He walked slowly back down the narrow street to where he had left his car, but before he got there he was aware that he was being watched by a group of young men, bearded and in
shalwar kameez
rather than the jeans and sweatshirts worn by most of the teenaged youths around the Lane. They clustered on the corner where the road swung round to rejoin the main road and its bustling shops. He avoided their eyes as he flicked open his electronic lock and made to open the driver’s door
of the convertible that was his pride and joy. The young men had been chattering in Punjabi as he approached but they fell silent as he got within ear-shot, until one suddenly spat in his direction, narrowly missing his shoe, and followed with a flood of invective aimed at the antecedents of policemen in general and himself in particular. Sharif could feel the anger surge like a tsunami from his stomach but, gritting his teeth, he slid into the driver’s seat and started the engine. Another gout of saliva hit the windscreen and without thinking he switched on the screen-wash and was slightly surprised when it showered the nearest of the group with a mixture of dirty water and more.

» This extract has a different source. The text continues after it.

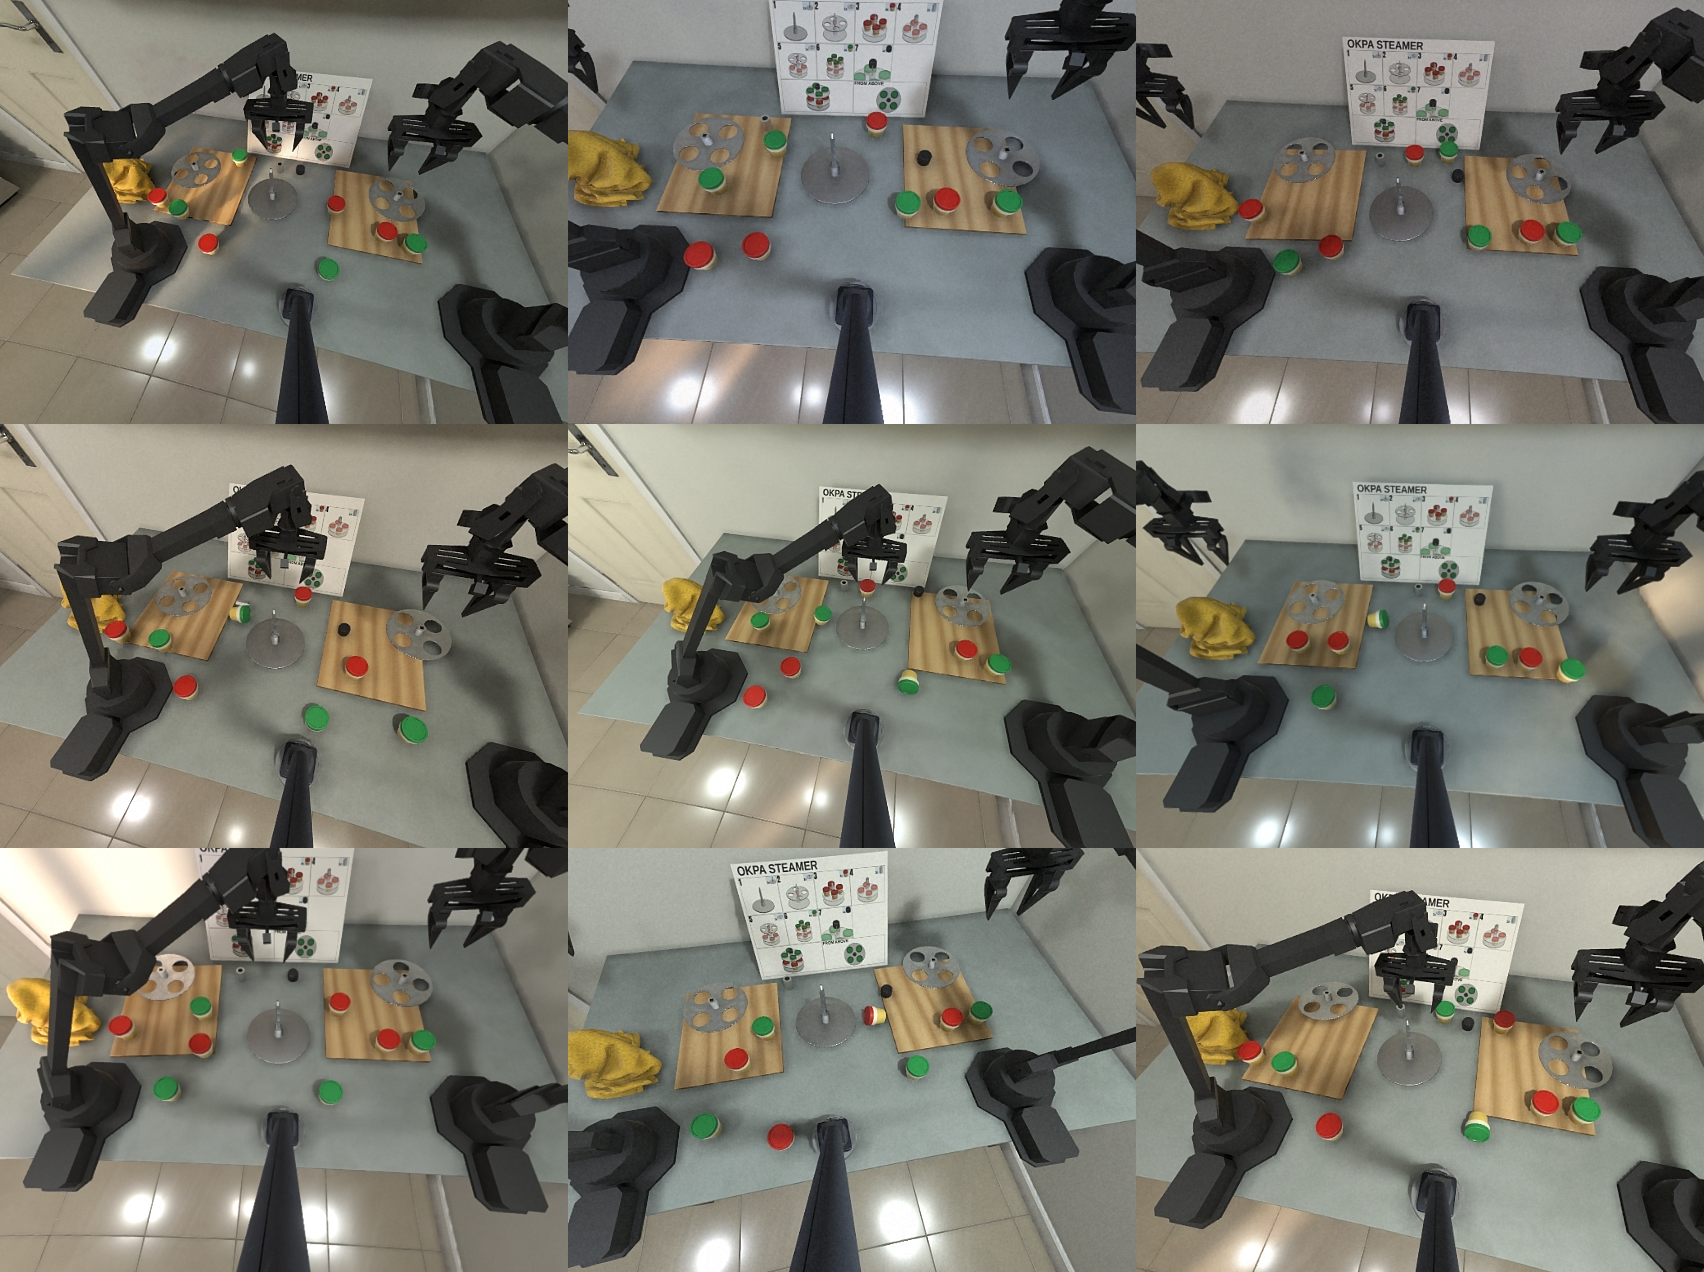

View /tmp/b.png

The young men drew back, shouting furiously as Sharif slammed the car into gear and pulled away from the kerb as fast as he dared. Safely round the corner he slowed again and stopped, clutching the steering wheel with trembling hands, taking deep gasping breaths for a moment until his rage subsided. He was, he thought, stretched on a rack not of his own making in his chosen profession, eternally marked out as some sort of traitor even by those in his own community who seemed genuinely to want peace and harmony, and watched at work with cold-eyed suspicion by those few of his colleagues who wanted – and expected – him to fail.
Ten years ago as an enthusiastic recruit he had truly believed he could make it work. Now, after all that had happened since at home and abroad, he was beginning to suspect he was losing everything, his own culture, his prospects of promotion, his peace of mind and his chances of happiness. He no longer prayed, as the Prophet (peace be upon him) instructed, but he certainly cursed, regularly every day, with multicultural enthusiasm. But he cursed George Bush, bin
Laden, Tony Blair and the Saudis, the Palestinians, the Israelis and the Pakistanis indiscriminately and with vigour for the destruction of his hopes and dreams. He had always thought of Bradfield as his home, had balanced nimbly between two cultures and, he thought, made a success of his life, and had begun to hope recently that he might even be able to pull off a marriage that flew in the face of tradition, but it was getting harder. The tightrope felt as if it was fraying fast.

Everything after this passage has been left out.